More on mobile work based learning
I have just read an interesting blog post on mobile learning (via the useful ADL mobile learning email list). Donald H Clark says:
Training Magazine’s annual survey of US L&D professionals shows that just 1.5% of training was delivered via mobile devices. That’s right, after about 7 years of hype and discussion we’ve reached 1.5%. That’s not leaping. That’s trench warfare.
And yet of course we use smart devices for learning all the time.
Every time we Google something, check a map for our location, quiz friends and colleagues for the answer to a question we are operating exactly in the sweet spot of L&D: we are learning something, or using a performance aid.
Of course we don’t call it that.
We call it ‘finding something out’, or ‘doing our job’. The learning is almost invisible because it is embedded in our daily lives; it didn’t require us to go somewhere special, to do anything special. It happened at the best possible time – when we had a need for it, and were attuned to be receptive to new information.
I agree. And in the Learning Layers project we are focusing on the everyday learning that take place with mobile devices. Our focus is on Small and Medium Enterprises. Donald Taylor goes on to say:
Rather than concentrating on writing courses, we should be establishing good practice in our organisations for finding information and experts and for sharing information. Where necessary we should be setting up the systems and then letting people get on with using them. We need to use this opportunity to move from being the gatekeepers of knowledge to the facilitators of conversations and learning.
Once more I agree – to an extent. I think the real potential of mobile learning is to link learning that takes place in different contexts. That mean linking formal learning to informal learning. And to link learning that take place in vocational schools, in training centres and in work. But even greater is the possibility to link what we used to call learning (or training) to developing and using knowledge for work. In the past we have called this work process knowledge. In development term this means we need applications which can ;recognise the different contexts (and purposes) for which the mobile device is being used. Whilst there has been considerable academic research on mobile work based learning, there is only limited accounts of practice.

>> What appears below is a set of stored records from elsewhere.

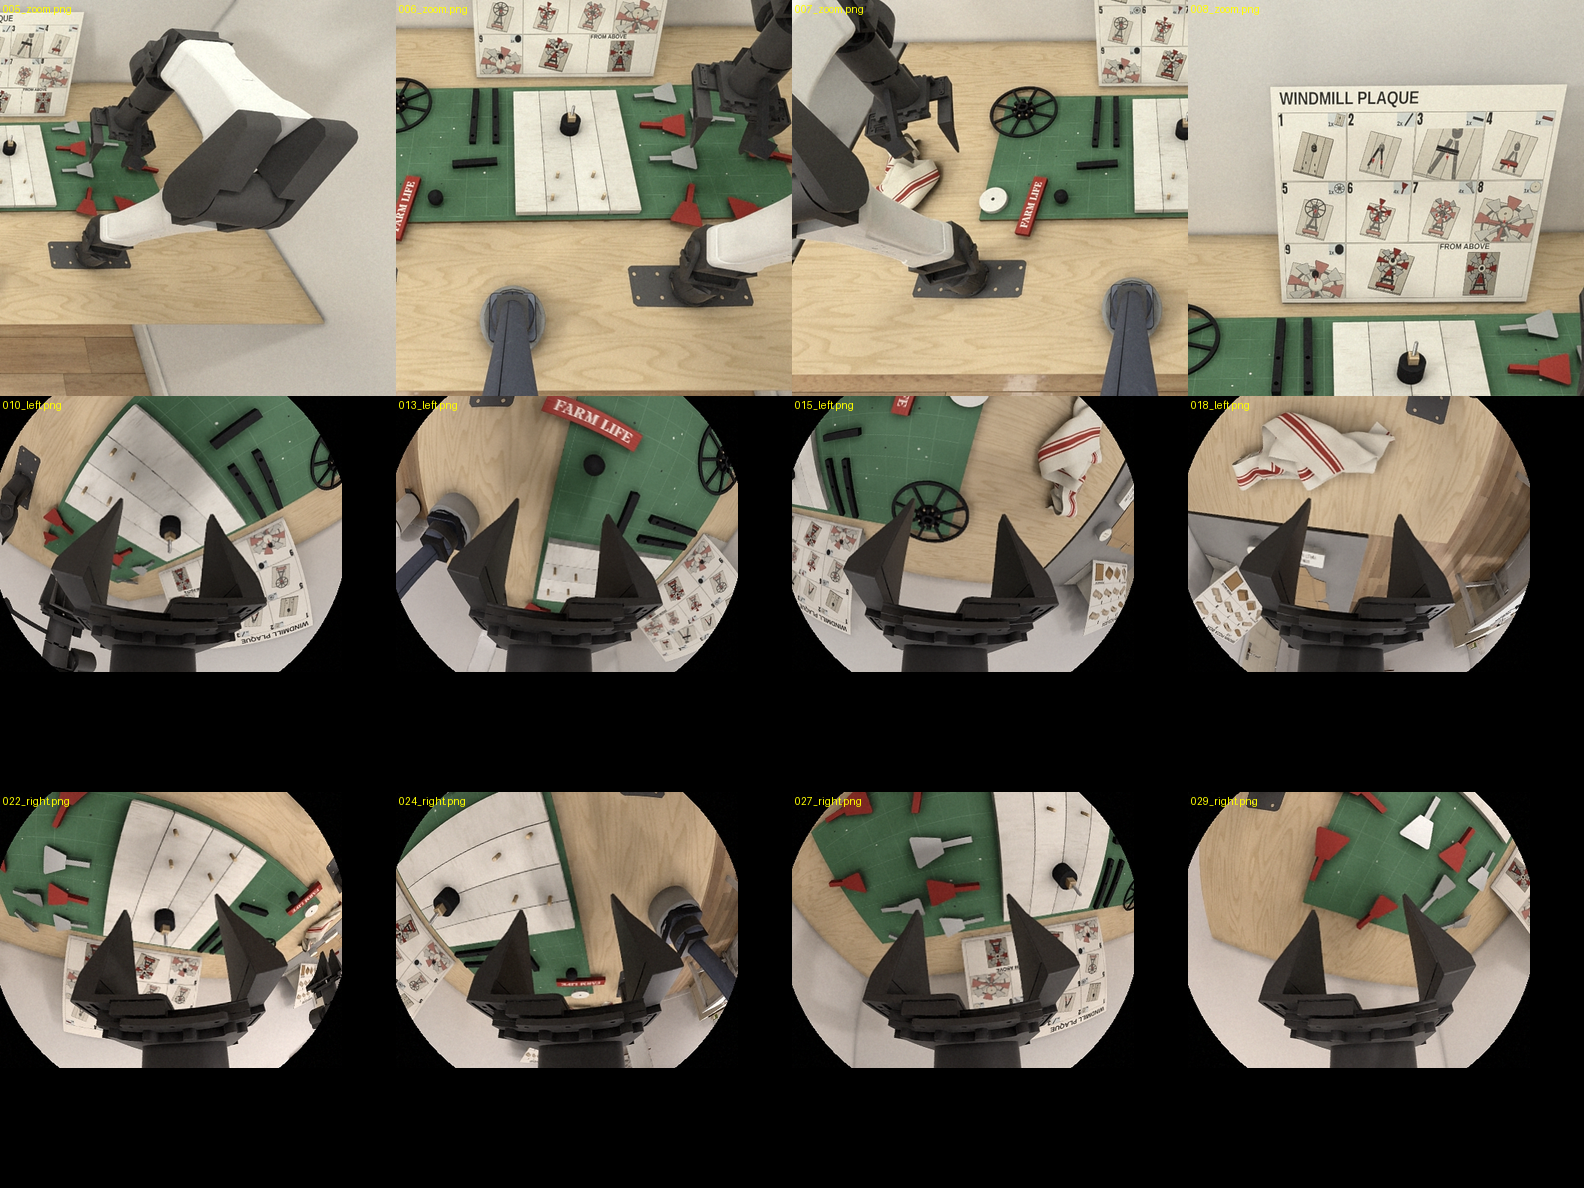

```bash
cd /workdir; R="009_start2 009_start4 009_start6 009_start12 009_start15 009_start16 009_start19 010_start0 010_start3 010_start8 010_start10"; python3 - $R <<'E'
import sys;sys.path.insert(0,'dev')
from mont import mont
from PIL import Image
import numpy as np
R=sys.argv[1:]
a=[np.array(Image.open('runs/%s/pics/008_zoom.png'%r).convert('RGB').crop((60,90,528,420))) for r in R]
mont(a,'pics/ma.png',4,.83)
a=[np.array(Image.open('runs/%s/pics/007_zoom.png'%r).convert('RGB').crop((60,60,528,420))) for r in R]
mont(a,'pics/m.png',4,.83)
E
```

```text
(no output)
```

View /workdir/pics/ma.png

One barrier is the attitude of employers. A recent survey we undertook on over 500 construction apprentices in Germany found that whilst over 50 per cent said they used their mobiles for finding information related to their work or training, only 20 per cent said their employers allowed them to do so. They said that they used the devices in their breaks and lunch time. And in construction I would argue that mobiles are a working tool anyway. So part of “establishing good practice in our organisations for finding information and experts and for sharing information”, is a task of awareness raising and capacity building with companies for them to realise the potential of mobile technologies for their organisation.